I bought a new Victorio strainer in the spring, mainly for dealing with grapes, but I thought I would try it for tomatoes.

I grew Costoluto Genovese, hoping to make wonderful sauce, knowing that they are tricky to peel, I trusted that my strainer would take care of them, and put up with the horrible BER that they succumbed to all for the sake of some wonderful sauce.

When there was a glut of tomatoes and I unable to keep up with them, I did as I always do with all the extras, and froze them in 1 gallon freezer bags.

My usual modus operandi is to run each tomato under the tap until the skin splits to remove it, then to leave them in colanders with bowls underneath to collect water as they thawed. This time, I left them in their bags to warm up slowly in a huge cooler.

Today was the day, and the new strainer was washed, dried and assembled. The tomatoes were mostly thawed, and I tried it out. It jammed. I peeled a bag of tomatoes (what a pain). Victorio liked them peeled and gave me no trouble. However, I thought it really should do its job, and I fed it some with peels on. Not too bad, but after a while it jammed. I put it into reverse as the instructions say to do and things wobbled and creaked and juice leaked from where it shouldn't. It got going again and then the unthinkable happened and it exploded! A slight exaggeration, but it does have a very tight spring which sprang .

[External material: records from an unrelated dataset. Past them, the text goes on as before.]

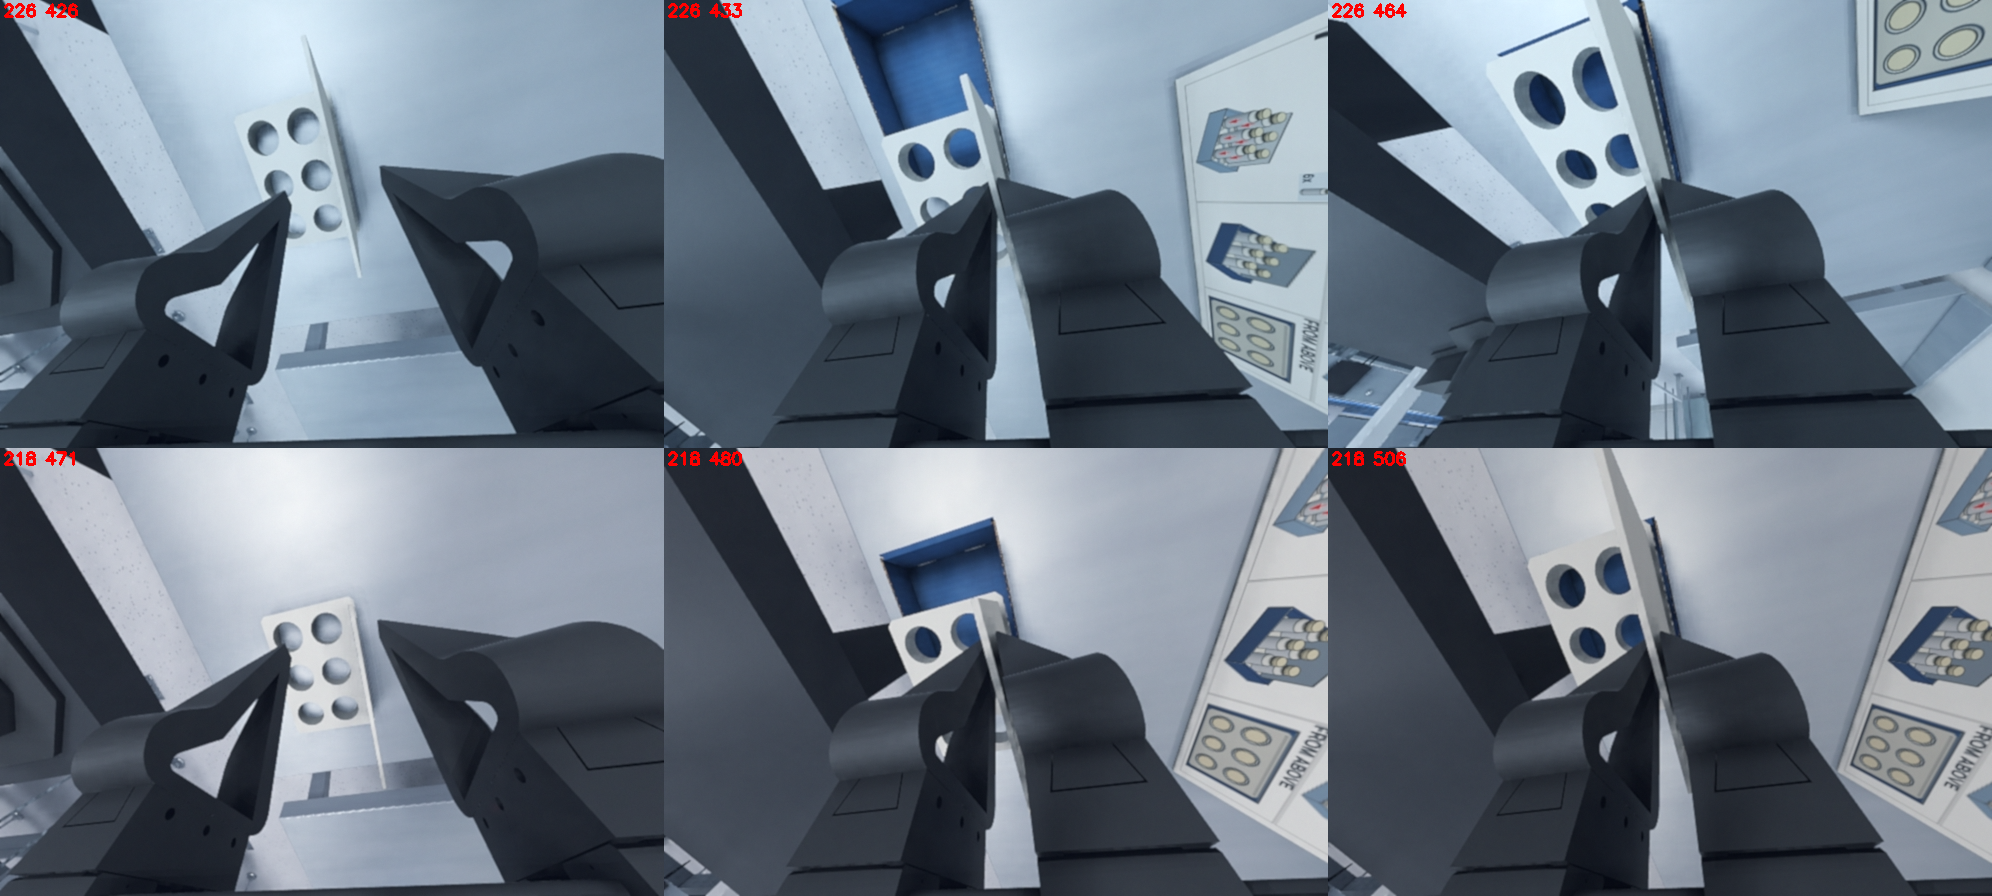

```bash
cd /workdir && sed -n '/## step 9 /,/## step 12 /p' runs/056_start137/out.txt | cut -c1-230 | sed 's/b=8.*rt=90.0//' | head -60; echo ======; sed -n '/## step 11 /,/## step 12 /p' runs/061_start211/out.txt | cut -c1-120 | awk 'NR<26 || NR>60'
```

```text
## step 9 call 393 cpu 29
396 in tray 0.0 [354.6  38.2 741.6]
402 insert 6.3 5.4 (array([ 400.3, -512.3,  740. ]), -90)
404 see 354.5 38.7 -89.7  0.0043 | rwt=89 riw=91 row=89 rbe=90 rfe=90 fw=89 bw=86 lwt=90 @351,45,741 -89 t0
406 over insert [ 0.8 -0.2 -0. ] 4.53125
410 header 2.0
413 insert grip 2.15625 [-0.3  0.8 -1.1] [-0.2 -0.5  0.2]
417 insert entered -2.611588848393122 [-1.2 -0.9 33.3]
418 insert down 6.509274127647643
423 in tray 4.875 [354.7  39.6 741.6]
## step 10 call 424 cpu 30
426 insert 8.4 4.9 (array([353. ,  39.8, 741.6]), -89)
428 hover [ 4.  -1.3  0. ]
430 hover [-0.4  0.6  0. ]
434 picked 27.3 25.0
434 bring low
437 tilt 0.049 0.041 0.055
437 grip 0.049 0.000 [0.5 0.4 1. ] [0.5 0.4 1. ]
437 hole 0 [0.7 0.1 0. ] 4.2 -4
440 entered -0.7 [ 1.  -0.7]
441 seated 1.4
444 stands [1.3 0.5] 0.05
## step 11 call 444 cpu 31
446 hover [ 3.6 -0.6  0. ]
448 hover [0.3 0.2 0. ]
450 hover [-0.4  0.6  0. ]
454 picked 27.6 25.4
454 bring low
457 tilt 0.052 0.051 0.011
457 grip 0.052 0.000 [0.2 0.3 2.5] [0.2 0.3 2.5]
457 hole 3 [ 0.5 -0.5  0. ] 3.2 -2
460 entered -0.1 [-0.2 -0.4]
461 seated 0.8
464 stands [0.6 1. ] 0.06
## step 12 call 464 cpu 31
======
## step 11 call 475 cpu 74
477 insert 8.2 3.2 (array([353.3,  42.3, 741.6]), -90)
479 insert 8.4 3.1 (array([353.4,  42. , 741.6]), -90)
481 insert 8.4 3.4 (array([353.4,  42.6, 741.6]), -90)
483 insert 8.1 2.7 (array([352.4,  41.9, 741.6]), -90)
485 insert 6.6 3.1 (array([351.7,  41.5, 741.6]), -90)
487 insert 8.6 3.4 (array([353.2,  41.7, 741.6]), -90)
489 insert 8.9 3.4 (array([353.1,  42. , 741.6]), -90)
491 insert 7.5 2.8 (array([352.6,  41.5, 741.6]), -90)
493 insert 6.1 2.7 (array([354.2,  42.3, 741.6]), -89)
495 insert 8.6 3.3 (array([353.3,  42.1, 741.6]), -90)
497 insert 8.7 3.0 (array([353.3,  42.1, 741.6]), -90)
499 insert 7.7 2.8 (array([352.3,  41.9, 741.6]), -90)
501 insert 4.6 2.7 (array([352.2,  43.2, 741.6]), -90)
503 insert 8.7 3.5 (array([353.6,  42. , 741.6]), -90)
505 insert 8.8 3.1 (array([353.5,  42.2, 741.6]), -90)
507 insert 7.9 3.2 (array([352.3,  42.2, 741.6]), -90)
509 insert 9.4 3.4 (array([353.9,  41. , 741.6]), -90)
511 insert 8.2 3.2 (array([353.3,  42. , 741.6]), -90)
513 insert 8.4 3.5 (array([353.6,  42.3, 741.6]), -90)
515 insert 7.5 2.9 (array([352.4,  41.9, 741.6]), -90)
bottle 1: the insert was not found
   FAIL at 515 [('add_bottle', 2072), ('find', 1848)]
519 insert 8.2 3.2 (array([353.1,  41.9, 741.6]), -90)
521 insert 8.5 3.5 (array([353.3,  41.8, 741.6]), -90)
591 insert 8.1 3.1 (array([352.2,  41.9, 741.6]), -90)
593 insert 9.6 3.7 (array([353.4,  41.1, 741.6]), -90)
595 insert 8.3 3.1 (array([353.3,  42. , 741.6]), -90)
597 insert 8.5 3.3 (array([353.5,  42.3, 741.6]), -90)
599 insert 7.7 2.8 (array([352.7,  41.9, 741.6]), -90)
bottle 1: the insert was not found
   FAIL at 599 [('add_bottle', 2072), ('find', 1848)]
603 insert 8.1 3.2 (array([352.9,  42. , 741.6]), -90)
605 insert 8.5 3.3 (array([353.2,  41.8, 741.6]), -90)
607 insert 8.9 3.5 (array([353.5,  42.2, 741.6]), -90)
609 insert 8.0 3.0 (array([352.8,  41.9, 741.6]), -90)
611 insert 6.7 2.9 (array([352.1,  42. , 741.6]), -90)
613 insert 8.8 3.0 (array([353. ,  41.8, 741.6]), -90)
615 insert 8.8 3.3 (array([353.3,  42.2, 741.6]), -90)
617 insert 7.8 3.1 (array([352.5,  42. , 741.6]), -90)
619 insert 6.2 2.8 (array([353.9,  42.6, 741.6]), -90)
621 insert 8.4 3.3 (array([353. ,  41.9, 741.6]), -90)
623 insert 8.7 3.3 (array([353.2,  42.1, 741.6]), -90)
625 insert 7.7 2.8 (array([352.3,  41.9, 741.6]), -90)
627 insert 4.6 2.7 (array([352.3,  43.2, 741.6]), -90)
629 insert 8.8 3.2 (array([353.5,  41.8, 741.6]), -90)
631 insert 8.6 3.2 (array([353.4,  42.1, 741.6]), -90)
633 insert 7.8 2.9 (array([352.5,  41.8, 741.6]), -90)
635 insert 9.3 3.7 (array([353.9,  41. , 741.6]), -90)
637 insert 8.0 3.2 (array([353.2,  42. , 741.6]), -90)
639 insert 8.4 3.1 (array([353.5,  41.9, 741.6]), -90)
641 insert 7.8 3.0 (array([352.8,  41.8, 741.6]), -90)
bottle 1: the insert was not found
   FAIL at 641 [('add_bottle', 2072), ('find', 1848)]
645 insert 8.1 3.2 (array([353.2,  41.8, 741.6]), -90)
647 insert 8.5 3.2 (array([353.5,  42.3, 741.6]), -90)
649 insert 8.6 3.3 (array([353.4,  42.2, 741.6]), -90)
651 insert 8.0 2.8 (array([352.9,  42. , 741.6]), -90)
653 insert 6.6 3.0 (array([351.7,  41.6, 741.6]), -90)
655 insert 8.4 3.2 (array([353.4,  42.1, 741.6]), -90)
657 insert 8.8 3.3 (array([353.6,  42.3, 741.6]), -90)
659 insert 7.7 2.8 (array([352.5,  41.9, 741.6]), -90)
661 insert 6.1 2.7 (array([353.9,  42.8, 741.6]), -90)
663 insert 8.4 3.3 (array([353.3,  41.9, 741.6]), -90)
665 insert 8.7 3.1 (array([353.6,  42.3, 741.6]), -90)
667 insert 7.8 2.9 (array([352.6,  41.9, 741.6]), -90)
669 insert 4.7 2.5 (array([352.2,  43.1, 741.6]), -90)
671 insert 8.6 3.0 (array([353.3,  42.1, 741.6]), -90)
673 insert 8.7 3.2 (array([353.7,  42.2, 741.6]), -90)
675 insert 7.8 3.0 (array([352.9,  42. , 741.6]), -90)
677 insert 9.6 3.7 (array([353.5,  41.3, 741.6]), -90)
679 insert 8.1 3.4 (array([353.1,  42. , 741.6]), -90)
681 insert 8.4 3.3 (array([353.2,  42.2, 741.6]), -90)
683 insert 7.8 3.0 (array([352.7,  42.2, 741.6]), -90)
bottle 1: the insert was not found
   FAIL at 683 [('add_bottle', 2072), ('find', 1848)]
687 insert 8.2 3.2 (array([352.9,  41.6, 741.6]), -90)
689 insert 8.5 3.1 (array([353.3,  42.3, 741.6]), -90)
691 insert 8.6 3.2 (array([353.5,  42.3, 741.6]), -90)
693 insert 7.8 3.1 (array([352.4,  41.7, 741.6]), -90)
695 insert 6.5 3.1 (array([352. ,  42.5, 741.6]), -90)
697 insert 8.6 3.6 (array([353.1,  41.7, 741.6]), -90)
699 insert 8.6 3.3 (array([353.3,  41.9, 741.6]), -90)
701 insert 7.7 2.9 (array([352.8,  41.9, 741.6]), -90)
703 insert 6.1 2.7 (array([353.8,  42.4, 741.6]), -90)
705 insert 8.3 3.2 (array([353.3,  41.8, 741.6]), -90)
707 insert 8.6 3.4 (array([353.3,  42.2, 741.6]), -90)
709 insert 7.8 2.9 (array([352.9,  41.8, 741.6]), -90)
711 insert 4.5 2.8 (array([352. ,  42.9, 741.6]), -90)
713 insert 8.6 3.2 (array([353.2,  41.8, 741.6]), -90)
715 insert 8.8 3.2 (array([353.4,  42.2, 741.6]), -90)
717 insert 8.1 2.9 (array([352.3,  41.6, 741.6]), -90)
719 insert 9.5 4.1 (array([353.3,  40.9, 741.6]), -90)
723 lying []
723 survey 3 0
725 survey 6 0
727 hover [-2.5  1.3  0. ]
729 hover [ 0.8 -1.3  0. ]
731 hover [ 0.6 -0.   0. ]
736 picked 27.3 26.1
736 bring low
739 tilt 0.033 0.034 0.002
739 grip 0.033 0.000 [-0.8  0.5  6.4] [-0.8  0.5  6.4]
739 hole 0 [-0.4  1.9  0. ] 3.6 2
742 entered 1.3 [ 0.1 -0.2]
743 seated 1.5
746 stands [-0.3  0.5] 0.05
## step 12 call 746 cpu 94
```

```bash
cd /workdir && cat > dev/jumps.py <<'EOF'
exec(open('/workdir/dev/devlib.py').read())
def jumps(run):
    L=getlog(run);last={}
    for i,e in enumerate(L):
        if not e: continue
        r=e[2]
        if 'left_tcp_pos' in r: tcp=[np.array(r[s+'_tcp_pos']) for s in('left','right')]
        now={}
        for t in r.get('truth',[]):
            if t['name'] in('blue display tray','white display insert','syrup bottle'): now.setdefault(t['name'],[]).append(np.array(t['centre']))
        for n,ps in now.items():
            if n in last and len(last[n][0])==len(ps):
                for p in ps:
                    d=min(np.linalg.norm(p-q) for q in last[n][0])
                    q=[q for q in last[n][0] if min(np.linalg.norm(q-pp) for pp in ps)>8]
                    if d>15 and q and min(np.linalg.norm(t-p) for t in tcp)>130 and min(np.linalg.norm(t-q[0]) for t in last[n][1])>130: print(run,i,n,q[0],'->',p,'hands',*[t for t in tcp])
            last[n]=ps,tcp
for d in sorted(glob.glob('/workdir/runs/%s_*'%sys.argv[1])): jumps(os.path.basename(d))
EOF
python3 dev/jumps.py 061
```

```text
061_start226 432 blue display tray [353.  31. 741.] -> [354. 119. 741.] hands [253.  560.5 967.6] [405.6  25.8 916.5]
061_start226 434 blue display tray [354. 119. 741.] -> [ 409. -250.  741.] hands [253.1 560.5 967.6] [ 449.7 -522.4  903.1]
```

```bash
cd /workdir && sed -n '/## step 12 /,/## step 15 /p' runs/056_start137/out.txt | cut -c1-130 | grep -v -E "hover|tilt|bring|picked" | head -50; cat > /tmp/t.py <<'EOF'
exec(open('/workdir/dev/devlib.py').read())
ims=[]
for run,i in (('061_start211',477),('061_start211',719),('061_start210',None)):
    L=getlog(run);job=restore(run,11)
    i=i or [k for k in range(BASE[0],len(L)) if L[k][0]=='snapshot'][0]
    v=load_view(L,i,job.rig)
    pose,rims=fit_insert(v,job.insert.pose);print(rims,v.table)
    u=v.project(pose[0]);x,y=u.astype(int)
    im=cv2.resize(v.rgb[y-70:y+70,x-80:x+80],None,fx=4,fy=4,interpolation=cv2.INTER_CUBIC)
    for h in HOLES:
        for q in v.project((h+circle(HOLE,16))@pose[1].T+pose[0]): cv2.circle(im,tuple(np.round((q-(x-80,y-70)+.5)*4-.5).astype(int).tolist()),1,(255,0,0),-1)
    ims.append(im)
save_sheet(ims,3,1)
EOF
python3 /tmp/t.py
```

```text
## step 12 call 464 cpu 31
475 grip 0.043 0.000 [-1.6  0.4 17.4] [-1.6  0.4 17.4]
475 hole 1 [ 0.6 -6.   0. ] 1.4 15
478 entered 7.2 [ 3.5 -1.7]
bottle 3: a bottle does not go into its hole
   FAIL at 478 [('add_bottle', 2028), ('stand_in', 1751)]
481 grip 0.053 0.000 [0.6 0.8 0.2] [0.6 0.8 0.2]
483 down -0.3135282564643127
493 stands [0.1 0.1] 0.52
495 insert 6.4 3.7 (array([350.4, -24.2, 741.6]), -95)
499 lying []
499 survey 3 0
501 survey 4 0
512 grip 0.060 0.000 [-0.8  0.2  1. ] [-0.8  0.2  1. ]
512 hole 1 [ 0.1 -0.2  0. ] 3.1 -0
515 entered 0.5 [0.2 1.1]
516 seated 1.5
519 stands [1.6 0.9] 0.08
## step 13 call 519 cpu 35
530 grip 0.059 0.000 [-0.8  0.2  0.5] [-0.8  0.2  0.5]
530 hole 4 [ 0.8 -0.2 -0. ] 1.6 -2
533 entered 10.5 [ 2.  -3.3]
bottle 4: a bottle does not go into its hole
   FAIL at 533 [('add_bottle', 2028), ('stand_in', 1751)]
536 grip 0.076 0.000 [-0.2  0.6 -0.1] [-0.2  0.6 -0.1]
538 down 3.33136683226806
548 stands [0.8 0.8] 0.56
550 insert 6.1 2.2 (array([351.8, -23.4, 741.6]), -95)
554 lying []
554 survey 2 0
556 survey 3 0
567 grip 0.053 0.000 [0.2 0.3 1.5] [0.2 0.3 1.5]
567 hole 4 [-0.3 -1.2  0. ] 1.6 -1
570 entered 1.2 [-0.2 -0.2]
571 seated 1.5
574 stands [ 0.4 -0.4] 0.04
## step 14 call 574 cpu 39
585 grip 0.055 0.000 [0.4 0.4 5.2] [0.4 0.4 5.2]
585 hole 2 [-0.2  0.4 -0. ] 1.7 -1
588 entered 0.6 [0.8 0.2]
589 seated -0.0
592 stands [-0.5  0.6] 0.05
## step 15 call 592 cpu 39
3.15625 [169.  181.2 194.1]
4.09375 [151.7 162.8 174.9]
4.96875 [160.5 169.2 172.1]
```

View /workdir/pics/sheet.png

Major clean-up and re-assembly was needed. A pile more tomatoes were processed before it exploded again necessitating a major kitchen clean-up Grrrrr !

I peeled the few remaining tomatoes and tossed them in the sauce. I think I will go back to my old method because quite frankly it is less exhausting and requires less cleaning.

BTW my strainer seemed particularly bothered with the Costoluto, some of which were rather woody!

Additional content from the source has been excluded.